Tenho que dar o braço a torcer para a Agnes. Minha primeira impressão sobre ela é que seria nova demais para cuidar da minha mãe, fiquei preocupado com recomendações e sua experiência na área.

Já acompanhei um pouco do trabalho das outras três enfermeiras - de fato mais velhas e com currículo vasto -, porém, nenhuma delas deixou Dona Creuza tão animada e com apetite para comer.

Aposto que jamais iriam se prontificar a fazer algo além das suas funções. Minha mãe estava certa, a garota é espontânea.

Vejo-a se levantando para repetir o prato e não resisto a sorrir de novo. É praticamente um milagre isso acontecer duas vezes na mesmo noite.

Sorrir de verdade é bem raro agora.

— Uau, desse jeito vamos ter que pedir pra Agnes fazer creme de abóbora todo dia! — brinco, levando uma colherada na boca.

Está delicioso, também estou bem propenso a repetir. Tirando com minha mãe, em nenhuma outra ocasião desde que cheguei à fase adulta, comi comida caseira.

Ao contrário de Agnes, Isabela não gostava de cozinhar e nem sabia fazer um ovo frito. Vivíamos em restaurantes ou pedindo algo em casa.

Arqueio a sobrancelha, fitando o prato, e balanço discretamente a cabeça.

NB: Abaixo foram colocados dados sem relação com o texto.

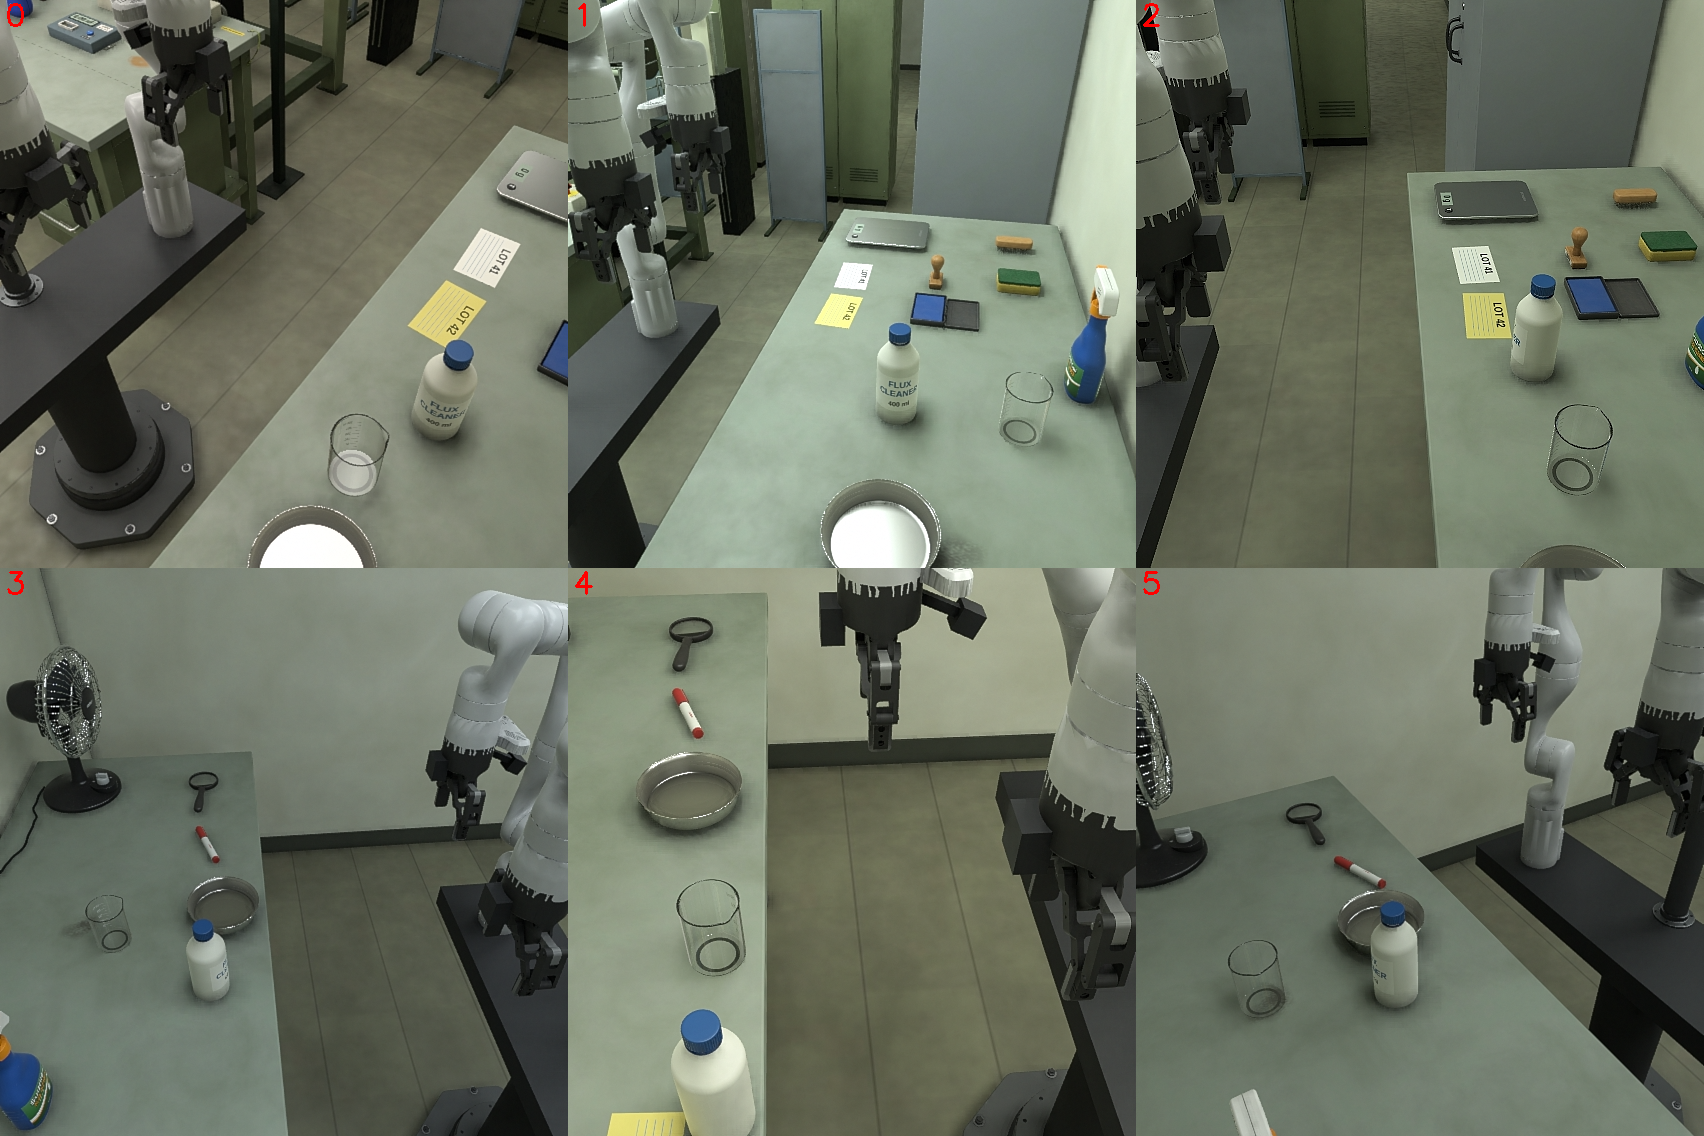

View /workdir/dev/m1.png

Por que estou comparando as duas?

— Seria um prazer cozinhar pra Dona Creuza. — A voz dela me obriga a sair do transe. — Se quiserem, deixo pronto vários pratos nos dias que vier. Só congelar que fica bom.

— Imagina! — Minha mãe exclama, sentando-se novamente ao meu lado. — Não precisa fazer isso querida, um cansaço desnecessário.

— Eu estava brincando — explico, ainda não entendendo de onde veio esse pensamento aleatório. — Você não tem obrigação nenhuma de cozinhar.

Costumo sempre falar olhando para meu interlocutor, mas nesse momento prefiro não encarar Agnes. Faz tempo que não entro nesse jogo ridículo de comparação.

Odeio isso, embora seja involuntário.

Aconteceu todas as vezes que meu corpo venceu a batalha e acabei transando, nesses últimos quatro anos. Foram poucas, ainda bem. A tristeza que fica no meu peito quando acaba é pior que a necessidade fisiológica.

As mulheres com as quais sai são exatamente como eu - somente procuram alívio. Escolho à dedo, fora do meu círculo social, porque não quero contato com nenhuma delas. Relacionamento está fora de cogitação para mim.

Acredito que só temos a chance de viver o amor uma vez na vida, ele não bate na mesma porta.

Já tive o meu.

— Eu sei que não tenho, mas adoraria. — Ela observa com carinho Dona Creuza e sorri, depois volta a atenção para mim. Dessa vez correspondo o contato. — Você está me pagando muito mais do que ganho no meu trabalho atual. Além disso, equiparou o salário de enfermagem, sendo que ainda sou técnica. De coração, eu ia adorar deixar a comida pronta.

Viro para minha mãe e trocamos um olhar de dúvida se isso não seria abusar dela. Dona Creuza acena com a cabeça em positivo, e entendo que podemos testar.

— Não deve ser uma obrigação, Agnes — reforço, fitando seus grandes olhos castanhos. — Só vamos aceitar se fizer quando puder. Os dias que estiver mais agitado, o restaurante faz a entrega aqui.

— Claro, como acharem melhor.

Minha mãe muda de assunto falando das sobrinhas gêmeas da garota e eu aproveito a deixa para espantar da minha mente qualquer resquício da comparação.